In a third development in April, the Board threatened to file a complaint against Thomson Reuters for allegedly disciplining an employee based on a Twitter post. The employer had invited employees to post on a corporate-sponsored Twitter feed their thoughts on how the company could be made the best place to work. An employee who also is the Newspaper Guild’s representative tweeted, "One way to make this the best place to work is to deal honestly with Guild members." The Board appears to take issue with the fact that, in response to the post, the employee’s supervisor called to remind her about the company’s policy prohibiting employees from posting content that would damage the company’s reputation. According to a report in the New York Times, an NLRB source stated that the Board viewed this call as potentially having a chilling effect on the employee’s exercise of her rights under the NLRA. On May 2, 2011, it was announced that Thomson Reuters and the Newspaper Guild reached a tentative settlement of their disagreements, heading off an NLRB complaint. If a complaint had been filed, it would have been the first NLRB action based on a Twitter post.
What should employers do?
There can be no question that the Board appears to want to take the law in a direction that will open social media to virtually unfettered use by employees to communicate about work conditions, defined very broadly. However, employers should also recognize that social media buzz (including blogs like this one), press releases, and unproven allegations may be prematurely persuading employers to loosen social media polices that were drafted before the AMR case. As far as we are aware, there has not been a single fact-finding hearing to date in a case where an employee was disciplined for social media conduct, let alone a published decision by even an administrative law judge. The actual limits on an employer’s ability to regulate the use of social media by its employees are still to be developed and refined by the NLRB and by the federal appeals courts that will review its decisions.

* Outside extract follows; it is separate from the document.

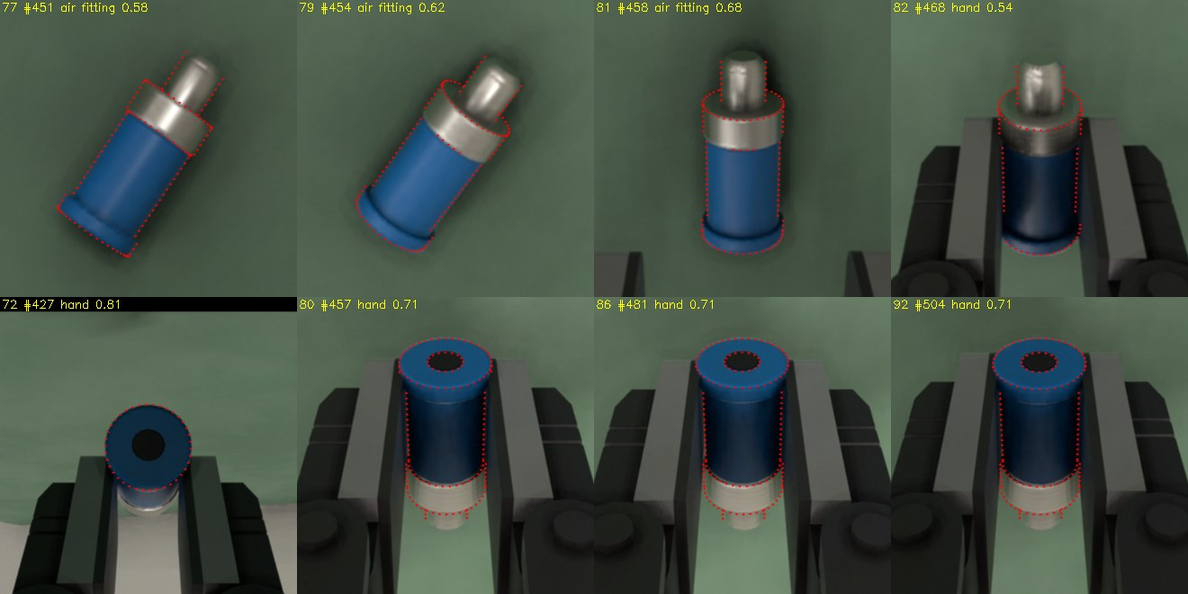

Given this uncertainty, employers should continue to watch developments in the area closely, consult counsel before imposing discipline based on social media activity, and review their social media policies. If the policy contains any provision that could be read to limit employees’ ability to communicate about the terms or conditions of employment while using the employee’s own resources during non-working hours, strongly consider adding a disclaimer to the policy. The content of the disclaimer should vary depending upon the nature of the policy. A starting point would be a disclaimer to the effect that the policy will not be applied in a manner that improperly interferes with employees’ rights under the National Labor Relations Act. A more robust disclaimer might be advisable depending upon the breadth of the policy, whether the employer already is unionized, and the degree to which the employer, or the employer’s industry, has been the focus of organizing activity.